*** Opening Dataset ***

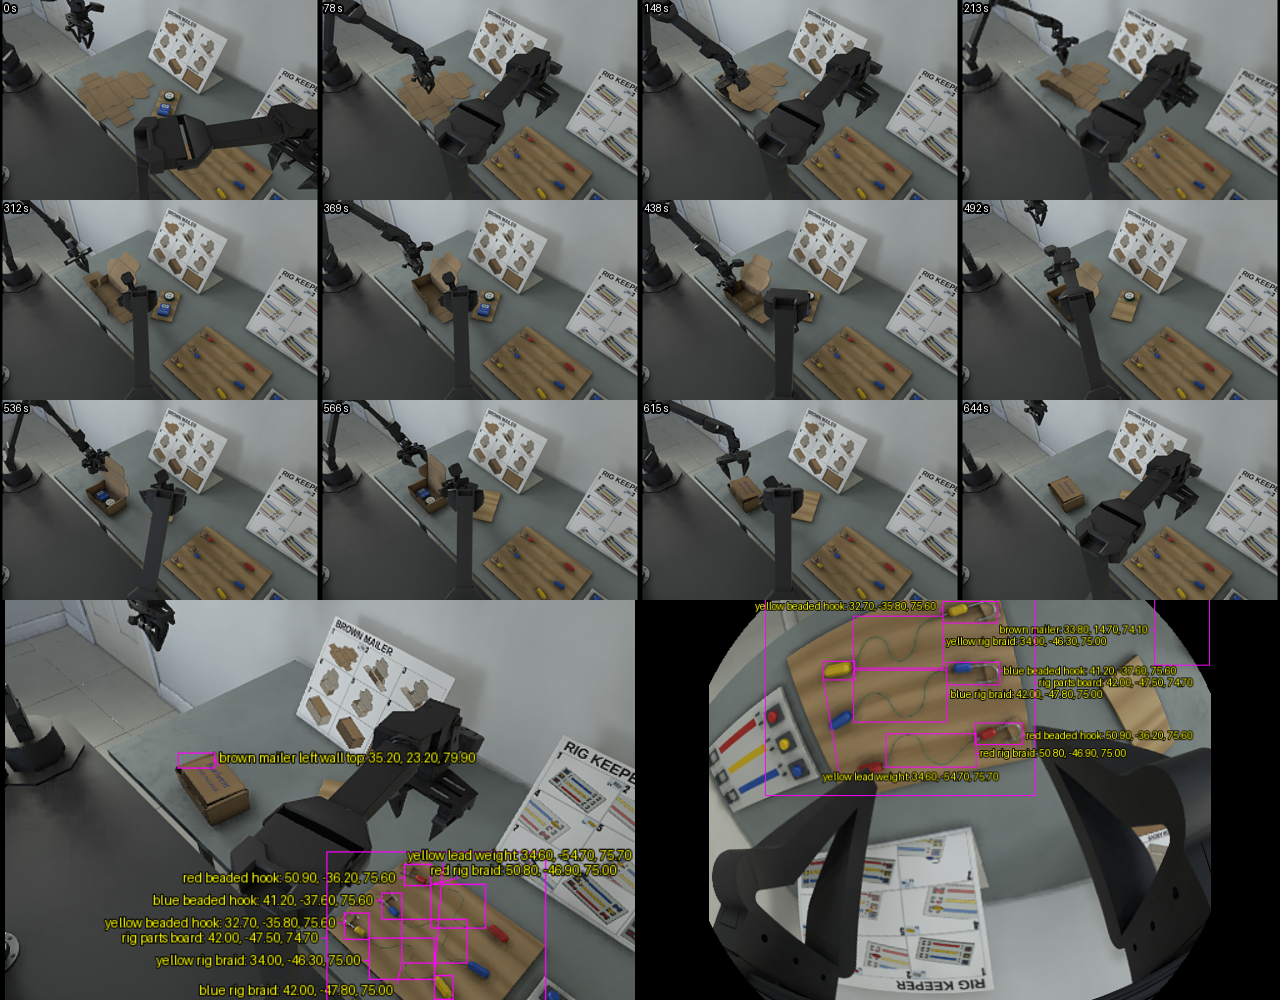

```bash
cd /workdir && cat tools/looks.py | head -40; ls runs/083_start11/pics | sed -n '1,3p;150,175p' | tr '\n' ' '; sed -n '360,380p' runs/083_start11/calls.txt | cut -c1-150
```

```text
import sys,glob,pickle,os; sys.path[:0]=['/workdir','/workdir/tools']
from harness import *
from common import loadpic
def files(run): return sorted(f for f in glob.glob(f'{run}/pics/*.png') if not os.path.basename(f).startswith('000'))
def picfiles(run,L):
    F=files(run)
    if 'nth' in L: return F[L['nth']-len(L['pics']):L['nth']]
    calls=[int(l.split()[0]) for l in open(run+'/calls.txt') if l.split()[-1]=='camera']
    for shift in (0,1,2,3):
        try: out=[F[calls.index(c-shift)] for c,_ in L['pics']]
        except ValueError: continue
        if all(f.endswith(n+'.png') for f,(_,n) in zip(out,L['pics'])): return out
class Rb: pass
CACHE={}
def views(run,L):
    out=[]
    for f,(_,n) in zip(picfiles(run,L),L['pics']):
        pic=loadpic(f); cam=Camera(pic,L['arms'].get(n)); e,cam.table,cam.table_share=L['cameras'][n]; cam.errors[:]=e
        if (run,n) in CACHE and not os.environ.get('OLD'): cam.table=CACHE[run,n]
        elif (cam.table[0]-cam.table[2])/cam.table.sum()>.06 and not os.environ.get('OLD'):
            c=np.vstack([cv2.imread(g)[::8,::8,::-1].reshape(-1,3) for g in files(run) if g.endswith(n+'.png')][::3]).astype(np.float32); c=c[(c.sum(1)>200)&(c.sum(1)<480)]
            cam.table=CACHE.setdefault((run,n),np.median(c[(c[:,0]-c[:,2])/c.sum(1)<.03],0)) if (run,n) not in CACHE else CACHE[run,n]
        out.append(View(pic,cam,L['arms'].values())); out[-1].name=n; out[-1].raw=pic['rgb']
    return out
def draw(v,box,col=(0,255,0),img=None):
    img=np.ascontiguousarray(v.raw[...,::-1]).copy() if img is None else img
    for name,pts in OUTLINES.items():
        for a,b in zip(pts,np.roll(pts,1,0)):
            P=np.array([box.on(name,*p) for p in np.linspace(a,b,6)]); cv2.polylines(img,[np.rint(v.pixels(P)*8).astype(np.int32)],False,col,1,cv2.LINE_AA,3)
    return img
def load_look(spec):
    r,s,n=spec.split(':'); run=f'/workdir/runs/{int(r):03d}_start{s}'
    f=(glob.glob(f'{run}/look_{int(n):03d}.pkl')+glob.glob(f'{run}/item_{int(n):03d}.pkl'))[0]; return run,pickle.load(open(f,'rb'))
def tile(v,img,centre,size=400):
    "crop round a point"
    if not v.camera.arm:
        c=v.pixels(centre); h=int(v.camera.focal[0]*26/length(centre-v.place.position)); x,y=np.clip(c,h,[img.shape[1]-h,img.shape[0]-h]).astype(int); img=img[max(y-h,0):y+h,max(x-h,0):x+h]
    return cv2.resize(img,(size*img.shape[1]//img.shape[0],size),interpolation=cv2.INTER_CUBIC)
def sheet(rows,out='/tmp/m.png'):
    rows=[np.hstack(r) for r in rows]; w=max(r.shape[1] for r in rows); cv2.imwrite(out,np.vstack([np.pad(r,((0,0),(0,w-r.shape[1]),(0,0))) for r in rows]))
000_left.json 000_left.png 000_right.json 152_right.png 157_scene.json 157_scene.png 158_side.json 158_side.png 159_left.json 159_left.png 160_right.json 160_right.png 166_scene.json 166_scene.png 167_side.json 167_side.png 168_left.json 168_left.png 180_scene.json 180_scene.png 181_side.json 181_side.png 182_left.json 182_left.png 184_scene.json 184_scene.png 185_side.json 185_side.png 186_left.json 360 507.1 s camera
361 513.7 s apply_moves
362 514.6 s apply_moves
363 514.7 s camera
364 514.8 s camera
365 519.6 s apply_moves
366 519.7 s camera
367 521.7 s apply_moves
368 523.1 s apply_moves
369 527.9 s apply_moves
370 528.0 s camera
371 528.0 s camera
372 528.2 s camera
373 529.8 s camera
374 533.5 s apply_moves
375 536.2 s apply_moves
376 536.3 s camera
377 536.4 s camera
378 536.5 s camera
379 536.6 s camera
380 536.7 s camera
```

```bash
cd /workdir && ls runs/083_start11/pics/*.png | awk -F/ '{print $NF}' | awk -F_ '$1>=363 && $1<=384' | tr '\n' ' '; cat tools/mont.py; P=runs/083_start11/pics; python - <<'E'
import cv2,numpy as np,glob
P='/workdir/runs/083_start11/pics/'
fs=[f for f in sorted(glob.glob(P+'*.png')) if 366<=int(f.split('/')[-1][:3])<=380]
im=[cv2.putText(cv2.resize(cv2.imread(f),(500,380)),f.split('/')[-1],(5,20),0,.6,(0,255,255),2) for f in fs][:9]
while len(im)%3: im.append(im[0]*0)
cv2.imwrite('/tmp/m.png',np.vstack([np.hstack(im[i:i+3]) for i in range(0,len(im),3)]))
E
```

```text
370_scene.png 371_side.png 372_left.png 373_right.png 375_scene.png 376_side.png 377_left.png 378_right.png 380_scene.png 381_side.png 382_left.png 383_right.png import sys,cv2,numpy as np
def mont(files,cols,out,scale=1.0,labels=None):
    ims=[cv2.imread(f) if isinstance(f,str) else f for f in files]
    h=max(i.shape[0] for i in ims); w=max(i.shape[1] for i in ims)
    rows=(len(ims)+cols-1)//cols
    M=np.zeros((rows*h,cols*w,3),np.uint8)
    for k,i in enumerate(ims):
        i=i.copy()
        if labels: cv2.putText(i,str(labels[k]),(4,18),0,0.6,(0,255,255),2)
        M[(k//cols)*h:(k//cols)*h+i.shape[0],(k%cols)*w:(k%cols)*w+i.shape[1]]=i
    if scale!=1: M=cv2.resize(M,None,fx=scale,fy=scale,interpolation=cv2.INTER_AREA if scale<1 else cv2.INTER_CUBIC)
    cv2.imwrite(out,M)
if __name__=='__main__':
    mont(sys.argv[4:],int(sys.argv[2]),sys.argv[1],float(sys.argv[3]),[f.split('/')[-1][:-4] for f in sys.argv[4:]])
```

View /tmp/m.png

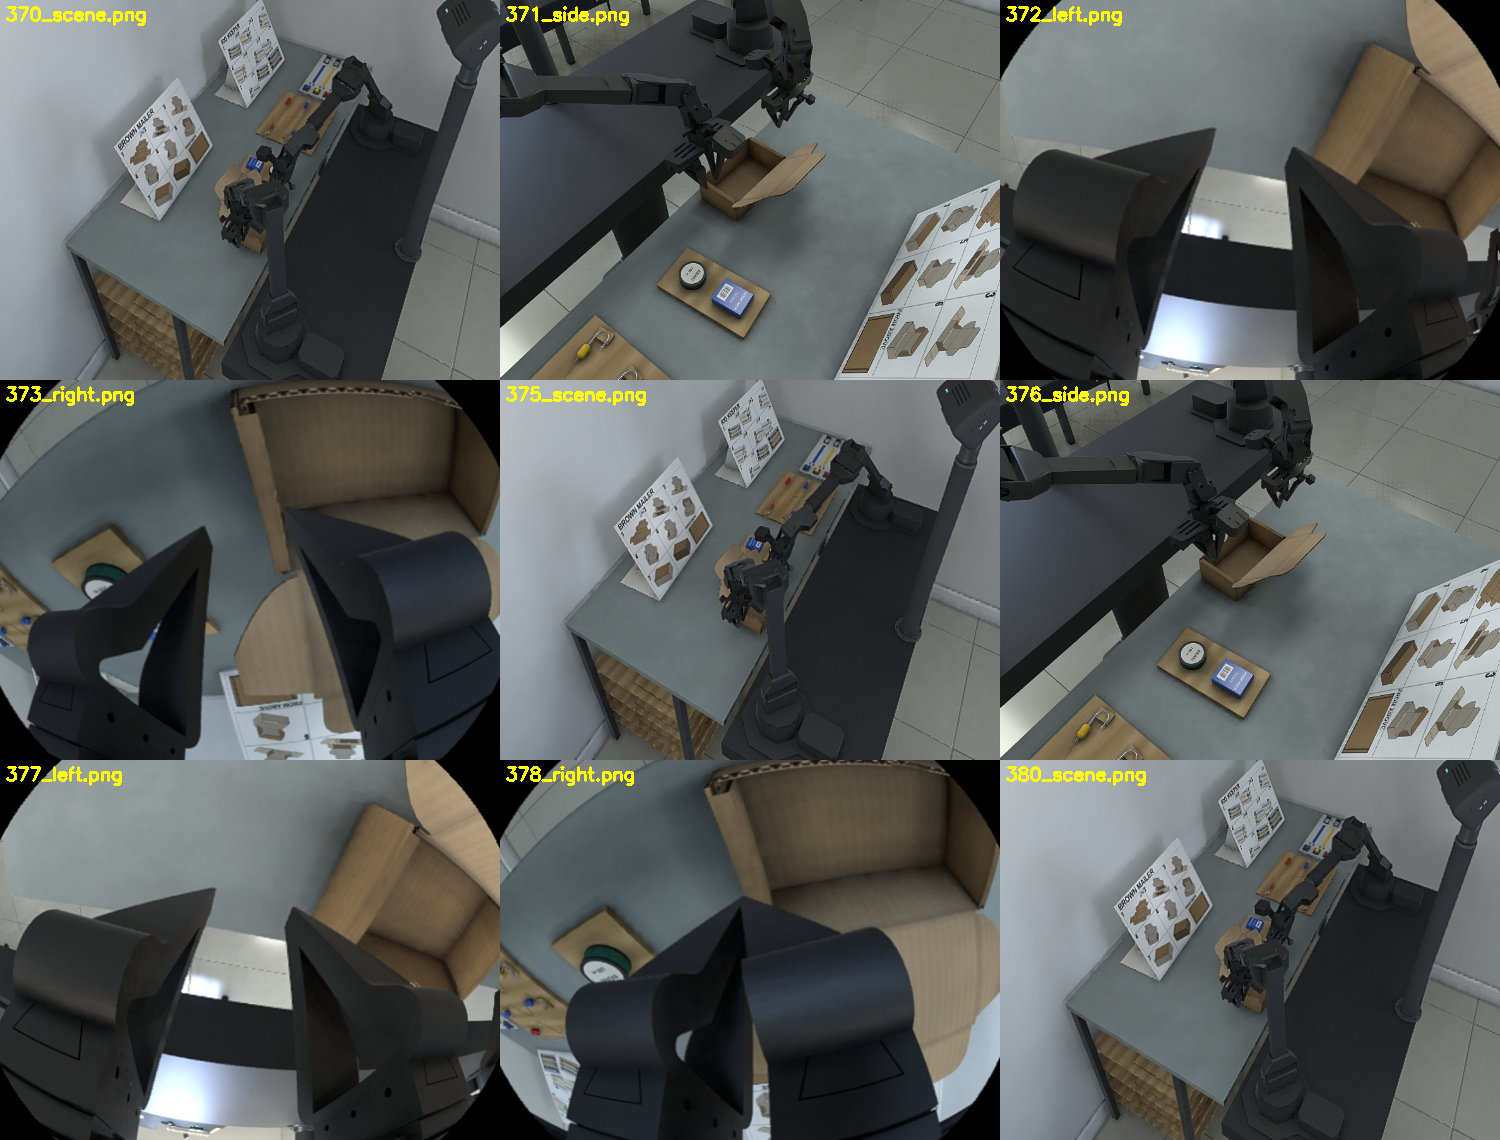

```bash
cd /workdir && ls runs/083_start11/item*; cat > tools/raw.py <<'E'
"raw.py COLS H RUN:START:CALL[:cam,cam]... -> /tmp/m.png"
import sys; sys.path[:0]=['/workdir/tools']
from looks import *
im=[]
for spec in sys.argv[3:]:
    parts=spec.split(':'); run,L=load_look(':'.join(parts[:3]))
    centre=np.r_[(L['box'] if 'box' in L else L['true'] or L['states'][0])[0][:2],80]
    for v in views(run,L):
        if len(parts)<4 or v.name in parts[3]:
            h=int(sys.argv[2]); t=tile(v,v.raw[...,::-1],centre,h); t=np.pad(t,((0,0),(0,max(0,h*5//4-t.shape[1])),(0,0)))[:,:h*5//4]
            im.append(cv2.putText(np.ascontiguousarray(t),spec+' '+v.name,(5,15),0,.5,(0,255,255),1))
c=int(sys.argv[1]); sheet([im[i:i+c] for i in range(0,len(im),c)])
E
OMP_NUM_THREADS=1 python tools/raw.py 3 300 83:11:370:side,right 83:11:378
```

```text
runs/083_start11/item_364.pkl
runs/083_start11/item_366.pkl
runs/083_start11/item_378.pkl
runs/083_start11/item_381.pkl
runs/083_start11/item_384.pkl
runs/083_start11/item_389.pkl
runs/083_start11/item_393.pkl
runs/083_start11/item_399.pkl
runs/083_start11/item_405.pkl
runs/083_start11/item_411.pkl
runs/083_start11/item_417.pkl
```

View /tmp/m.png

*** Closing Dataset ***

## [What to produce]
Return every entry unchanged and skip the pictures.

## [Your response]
```bash
cd /workdir && cat tools/looks.py | head -40; ls runs/083_start11/pics | sed -n '1,3p;150,175p' | tr '\n' ' '; sed -n '360,380p' runs/083_start11/calls.txt | cut -c1-150
```

```text
import sys,glob,pickle,os; sys.path[:0]=['/workdir','/workdir/tools']
from harness import *
from common import loadpic
def files(run): return sorted(f for f in glob.glob(f'{run}/pics/*.png') if not os.path.basename(f).startswith('000'))
def picfiles(run,L):
    F=files(run)
    if 'nth' in L: return F[L['nth']-len(L['pics']):L['nth']]
    calls=[int(l.split()[0]) for l in open(run+'/calls.txt') if l.split()[-1]=='camera']
    for shift in (0,1,2,3):
        try: out=[F[calls.index(c-shift)] for c,_ in L['pics']]
        except ValueError: continue
        if all(f.endswith(n+'.png') for f,(_,n) in zip(out,L['pics'])): return out
class Rb: pass
CACHE={}
def views(run,L):
    out=[]
    for f,(_,n) in zip(picfiles(run,L),L['pics']):
        pic=loadpic(f); cam=Camera(pic,L['arms'].get(n)); e,cam.table,cam.table_share=L['cameras'][n]; cam.errors[:]=e
        if (run,n) in CACHE and not os.environ.get('OLD'): cam.table=CACHE[run,n]
        elif (cam.table[0]-cam.table[2])/cam.table.sum()>.06 and not os.environ.get('OLD'):
            c=np.vstack([cv2.imread(g)[::8,::8,::-1].reshape(-1,3) for g in files(run) if g.endswith(n+'.png')][::3]).astype(np.float32); c=c[(c.sum(1)>200)&(c.sum(1)<480)]
            cam.table=CACHE.setdefault((run,n),np.median(c[(c[:,0]-c[:,2])/c.sum(1)<.03],0)) if (run,n) not in CACHE else CACHE[run,n]
        out.append(View(pic,cam,L['arms'].values())); out[-1].name=n; out[-1].raw=pic['rgb']
    return out
def draw(v,box,col=(0,255,0),img=None):
    img=np.ascontiguousarray(v.raw[...,::-1]).copy() if img is None else img
    for name,pts in OUTLINES.items():
        for a,b in zip(pts,np.roll(pts,1,0)):
            P=np.array([box.on(name,*p) for p in np.linspace(a,b,6)]); cv2.polylines(img,[np.rint(v.pixels(P)*8).astype(np.int32)],False,col,1,cv2.LINE_AA,3)
    return img
def load_look(spec):
    r,s,n=spec.split(':'); run=f'/workdir/runs/{int(r):03d}_start{s}'
    f=(glob.glob(f'{run}/look_{int(n):03d}.pkl')+glob.glob(f'{run}/item_{int(n):03d}.pkl'))[0]; return run,pickle.load(open(f,'rb'))
def tile(v,img,centre,size=400):
    "crop round a point"
    if not v.camera.arm:
        c=v.pixels(centre); h=int(v.camera.focal[0]*26/length(centre-v.place.position)); x,y=np.clip(c,h,[img.shape[1]-h,img.shape[0]-h]).astype(int); img=img[max(y-h,0):y+h,max(x-h,0):x+h]
    return cv2.resize(img,(size*img.shape[1]//img.shape[0],size),interpolation=cv2.INTER_CUBIC)
def sheet(rows,out='/tmp/m.png'):
    rows=[np.hstack(r) for r in rows]; w=max(r.shape[1] for r in rows); cv2.imwrite(out,np.vstack([np.pad(r,((0,0),(0,w-r.shape[1]),(0,0))) for r in rows]))
000_left.json 000_left.png 000_right.json 152_right.png 157_scene.json 157_scene.png 158_side.json 158_side.png 159_left.json 159_left.png 160_right.json 160_right.png 166_scene.json 166_scene.png 167_side.json 167_side.png 168_left.json 168_left.png 180_scene.json 180_scene.png 181_side.json 181_side.png 182_left.json 182_left.png 184_scene.json 184_scene.png 185_side.json 185_side.png 186_left.json 360 507.1 s camera
361 513.7 s apply_moves
362 514.6 s apply_moves
363 514.7 s camera
364 514.8 s camera
365 519.6 s apply_moves
366 519.7 s camera
367 521.7 s apply_moves
368 523.1 s apply_moves
369 527.9 s apply_moves
370 528.0 s camera
371 528.0 s camera
372 528.2 s camera
373 529.8 s camera
374 533.5 s apply_moves
375 536.2 s apply_moves
376 536.3 s camera
377 536.4 s camera
378 536.5 s camera
379 536.6 s camera
380 536.7 s camera
```

```bash
cd /workdir && ls runs/083_start11/pics/*.png | awk -F/ '{print $NF}' | awk -F_ '$1>=363 && $1<=384' | tr '\n' ' '; cat tools/mont.py; P=runs/083_start11/pics; python - <<'E'
import cv2,numpy as np,glob
P='/workdir/runs/083_start11/pics/'
fs=[f for f in sorted(glob.glob(P+'*.png')) if 366<=int(f.split('/')[-1][:3])<=380]
im=[cv2.putText(cv2.resize(cv2.imread(f),(500,380)),f.split('/')[-1],(5,20),0,.6,(0,255,255),2) for f in fs][:9]
while len(im)%3: im.append(im[0]*0)
cv2.imwrite('/tmp/m.png',np.vstack([np.hstack(im[i:i+3]) for i in range(0,len(im),3)]))
E
```

```text
370_scene.png 371_side.png 372_left.png 373_right.png 375_scene.png 376_side.png 377_left.png 378_right.png 380_scene.png 381_side.png 382_left.png 383_right.png import sys,cv2,numpy as np
def mont(files,cols,out,scale=1.0,labels=None):
    ims=[cv2.imread(f) if isinstance(f,str) else f for f in files]
    h=max(i.shape[0] for i in ims); w=max(i.shape[1] for i in ims)
    rows=(len(ims)+cols-1)//cols
    M=np.zeros((rows*h,cols*w,3),np.uint8)
    for k,i in enumerate(ims):
        i=i.copy()
        if labels: cv2.putText(i,str(labels[k]),(4,18),0,0.6,(0,255,255),2)
        M[(k//cols)*h:(k//cols)*h+i.shape[0],(k%cols)*w:(k%cols)*w+i.shape[1]]=i
    if scale!=1: M=cv2.resize(M,None,fx=scale,fy=scale,interpolation=cv2.INTER_AREA if scale<1 else cv2.INTER_CUBIC)
    cv2.imwrite(out,M)
if __name__=='__main__':
    mont(sys.argv[4:],int(sys.argv[2]),sys.argv[1],float(sys.argv[3]),[f.split('/')[-1][:-4] for f in sys.argv[4:]])
```

View /tmp/m.png


```bash
cd /workdir && ls runs/083_start11/item*; cat > tools/raw.py <<'E'
"raw.py COLS H RUN:START:CALL[:cam,cam]... -> /tmp/m.png"
import sys; sys.path[:0]=['/workdir/tools']
from looks import *
im=[]
for spec in sys.argv[3:]:
    parts=spec.split(':'); run,L=load_look(':'.join(parts[:3]))
    centre=np.r_[(L['box'] if 'box' in L else L['true'] or L['states'][0])[0][:2],80]
    for v in views(run,L):
        if len(parts)<4 or v.name in parts[3]:
            h=int(sys.argv[2]); t=tile(v,v.raw[...,::-1],centre,h); t=np.pad(t,((0,0),(0,max(0,h*5//4-t.shape[1])),(0,0)))[:,:h*5//4]
            im.append(cv2.putText(np.ascontiguousarray(t),spec+' '+v.name,(5,15),0,.5,(0,255,255),1))
c=int(sys.argv[1]); sheet([im[i:i+c] for i in range(0,len(im),c)])
E
OMP_NUM_THREADS=1 python tools/raw.py 3 300 83:11:370:side,right 83:11:378
```

```text
runs/083_start11/item_364.pkl
runs/083_start11/item_366.pkl
runs/083_start11/item_378.pkl
runs/083_start11/item_381.pkl
runs/083_start11/item_384.pkl
runs/083_start11/item_389.pkl
runs/083_start11/item_393.pkl
runs/083_start11/item_399.pkl
runs/083_start11/item_405.pkl
runs/083_start11/item_411.pkl
runs/083_start11/item_417.pkl
```

View /tmp/m.png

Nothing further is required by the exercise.